Jetzt müssen alle Ärztinnen und Ärzte zusammenstehen und ihrer Verantwortung gegenüber den Patienten gerecht werden
Das Klima zwischen den Krankenkassen und der Ärzteschaft ist derzeit so schlecht wie selten zuvor; die Kassenärzte stellen gar die Systemfrage. Das völlig unangemessene Angebot der Krankenkassen empfinden wir als direkten Angriff auf unseren Berufsstand und fordern die Verantwortlichen auf, am Verhandlungstisch ihrer Verpflichtung gegenüber Patienten und Ärzten gerecht zu werden.

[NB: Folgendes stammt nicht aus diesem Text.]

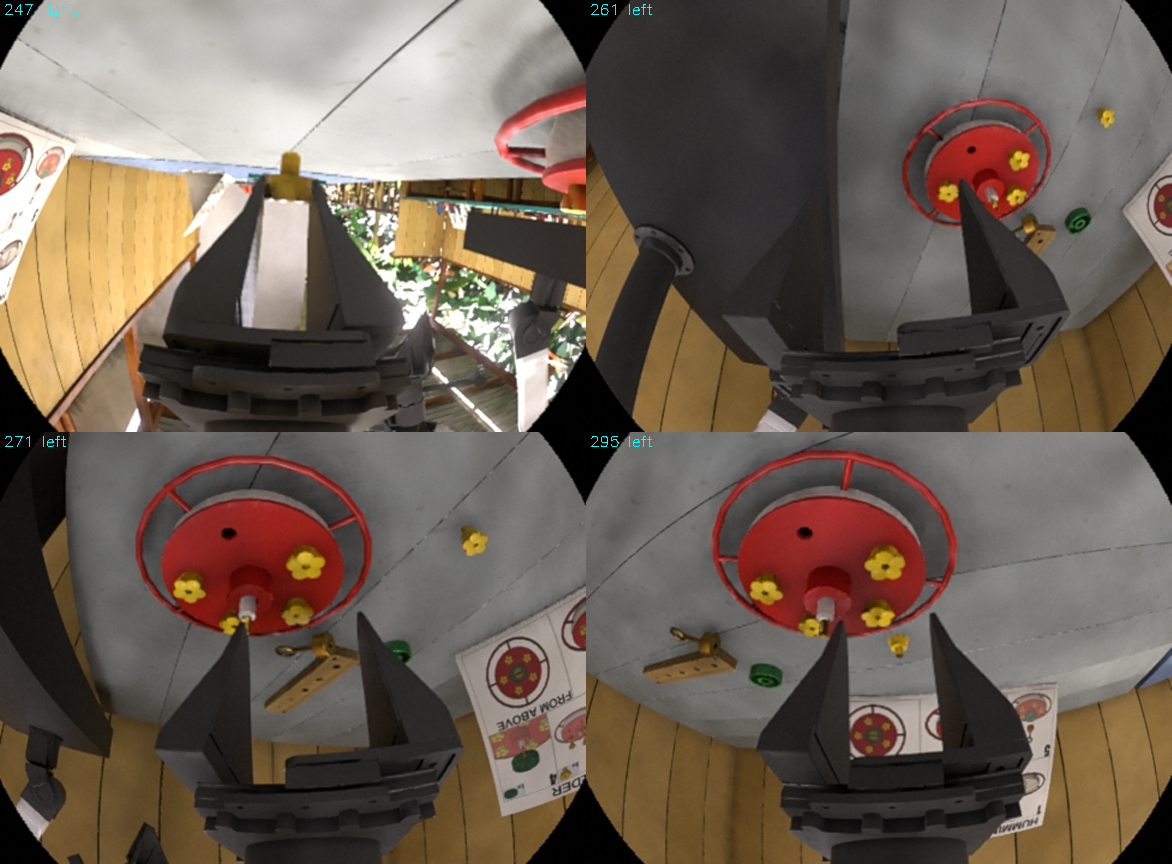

Verunglimpfung der Ärzteschaft
Die Krankenkassen zeigen seit geraumer Zeit kaum Wertschätzung für die ärztliche Arbeit und erkennen Mediziner nicht als ihre Vertrags- und Kooperationspartner an. Zudem werden Patienten für die Interessen der Kassen und gegen die Ärzteschaft instrumentalisiert. Kaum ein Tag vergeht, an dem nicht irgendein Krankenkassenvertreter durch gezielte Stimmungsmache gegen die Ärzteschaft verunglimpft. In diesen Diffamierungskampagnen werden die Ärztinnen und Ärzte immer wieder als „raffgierig“ oder als „Pfuscher“ dargestellt. Ärztinnen und Ärzte sind hochqualifiziert und üben ihren Beruf nach bestem Wissen und Gewissen aus. Sie sind verantwortlich handelnde Partner ihrer Patienten und bieten eine qualitätsgesicherte Behandlung auf aktuellem Stand.

Überschüsse der GKV
Angesichts von rund 20 Milliarden Euro Überschüssen in der Gesetzlichen Krankenversicherung ist es völlig unverständlich, dass die Kassen eine vernünftige Anpassung der Arzthonorare verweigern. Leidtragende dieser Kassenpolitik sind in erster Linie die Patienten. Wir fordern die Krankenkassen auf, keine Überschüsse zu horten, sondern dieses Geld für die Versorgung ihrer Versicherten ausgeben, wo es dringend gebraucht wird.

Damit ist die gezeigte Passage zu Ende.